1. First, get all the supplies together. You'll need canning jars, lids, jar rings, a jar lifter and of course your pressure canner. If you have a manufacturers manual, read the instructions thoroughly. Each canner works slightly different.

2. Check that the canner is working properly. Have pressure gauges checked each year, if your canner has one. This can be completed for free at your County Extension Office. Check the vent to see that it is clear. Make sure the gasket is in good shape. All American Canners don't have the gasket, so you won't need to check it.

3. Pour 2 to 3 inches of water in the canner or follow manufacturers instructions.

4. Place the filled and lidded cans with rings tightened on the rack which is in the canner. Be sure that you followed the proper instructions for leaving proper head space for the jars. This will vary according to the type of food you are canning.

5, Place the gasket in your lid and tighten the lid to the canner.

3. You should let the steam vent open before you put the pressure gauge on. Bring the water to boiling until it steams. Let the steam out for 10 minutes before putting the pressure gauge on. This will release any air that is in the canner. If some air is trapped in the canner, it may not reach the pressure that is needed.
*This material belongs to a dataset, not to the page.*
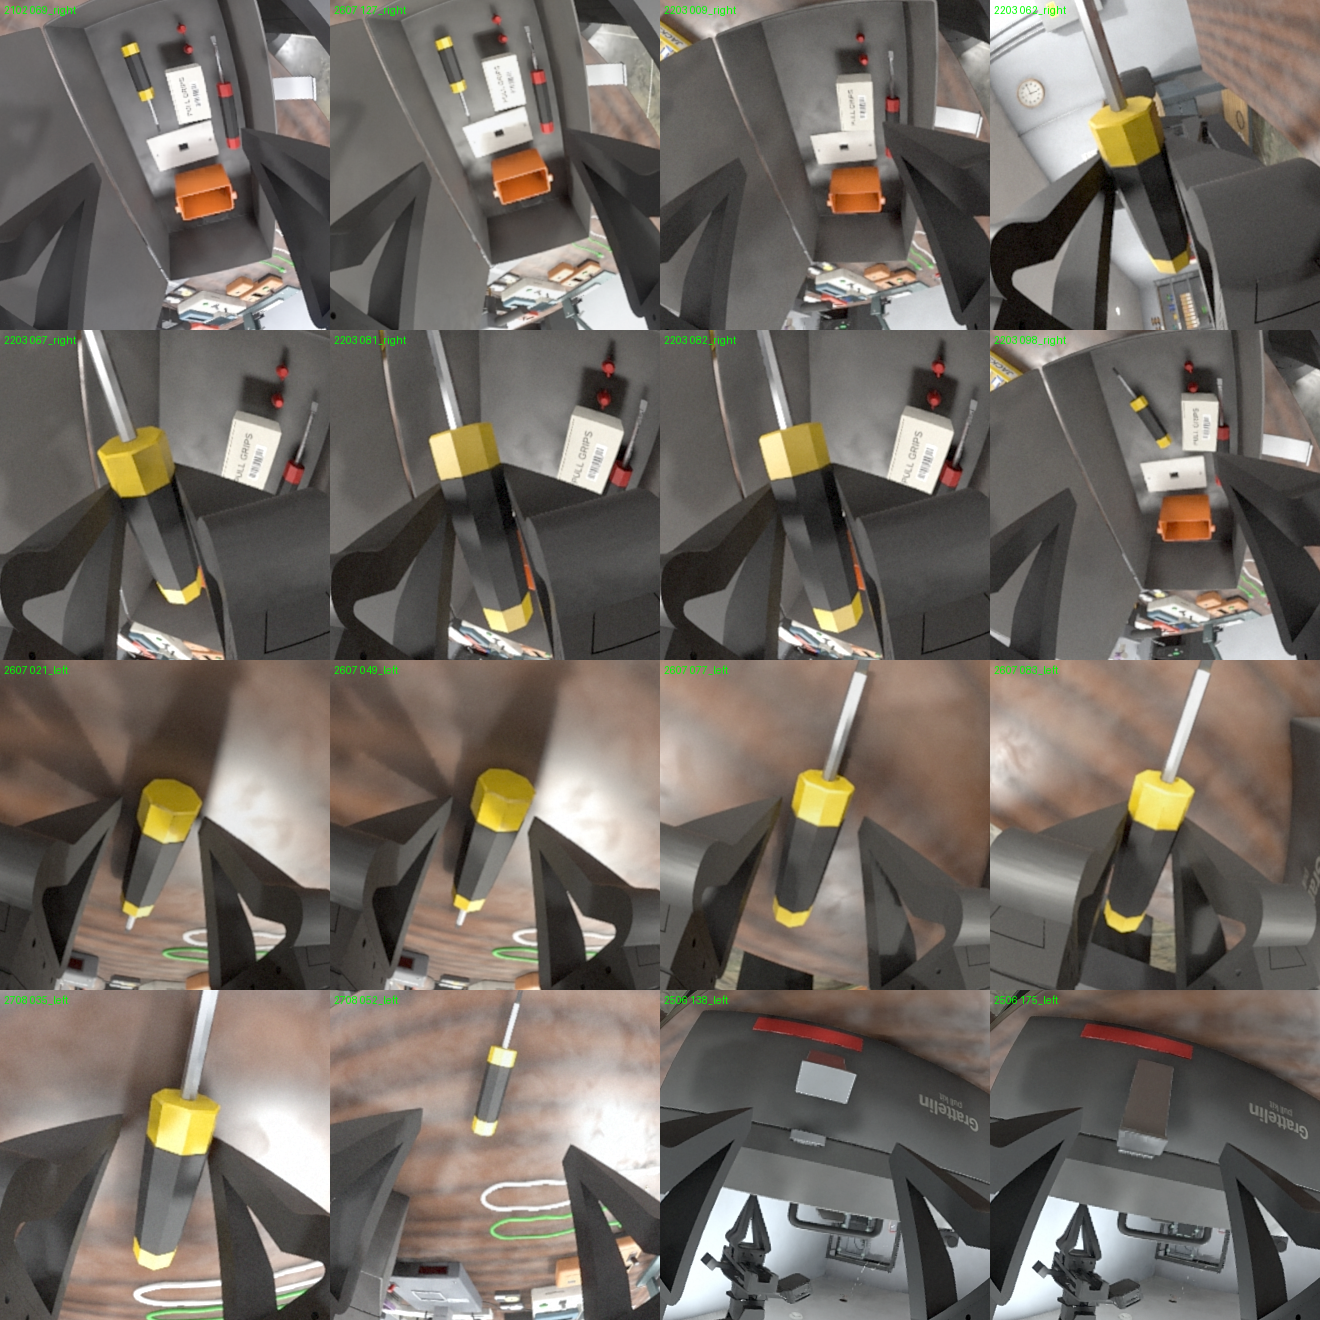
4. Put on the pressure gauge or shut the stopcock. Be sure to use the proper pressure. Check processing times and pressures at The National Center for Home Food Preservation. This site will also give you further instructions for any kinds of food you would like to home can.

5. Once pressure is reached, the canner will tell you or with a gauge canner, the control will jiggle at least 1-4 times a minute), set your timer for the required time.

6. Once the timer goes off, remove the canner from the heating unit. Let the it completely cool. Never remove the lid before that point. Once the canner has completely cooled you can open the lid. The instruction book that came with you canner will tell you how to determine this.

7. Use the jar lifter to remove the jars.

8. Let the jars cool. After completely cooled, check that the jars are sealed.

What to Expect from a Canner


If you purchase a pressure canner, you can expect it to last for many years. My sister purchased hers 40 years ago and it is still working fine. You will need to replace the gasket at times, but these don't wear out for a couple of years if you've taken care of it and that is only if you've used the canner a lot.

Even though there is some upkeep, the money you've saved will more than pay for it many times over. This is one investment that you'll be happy you made.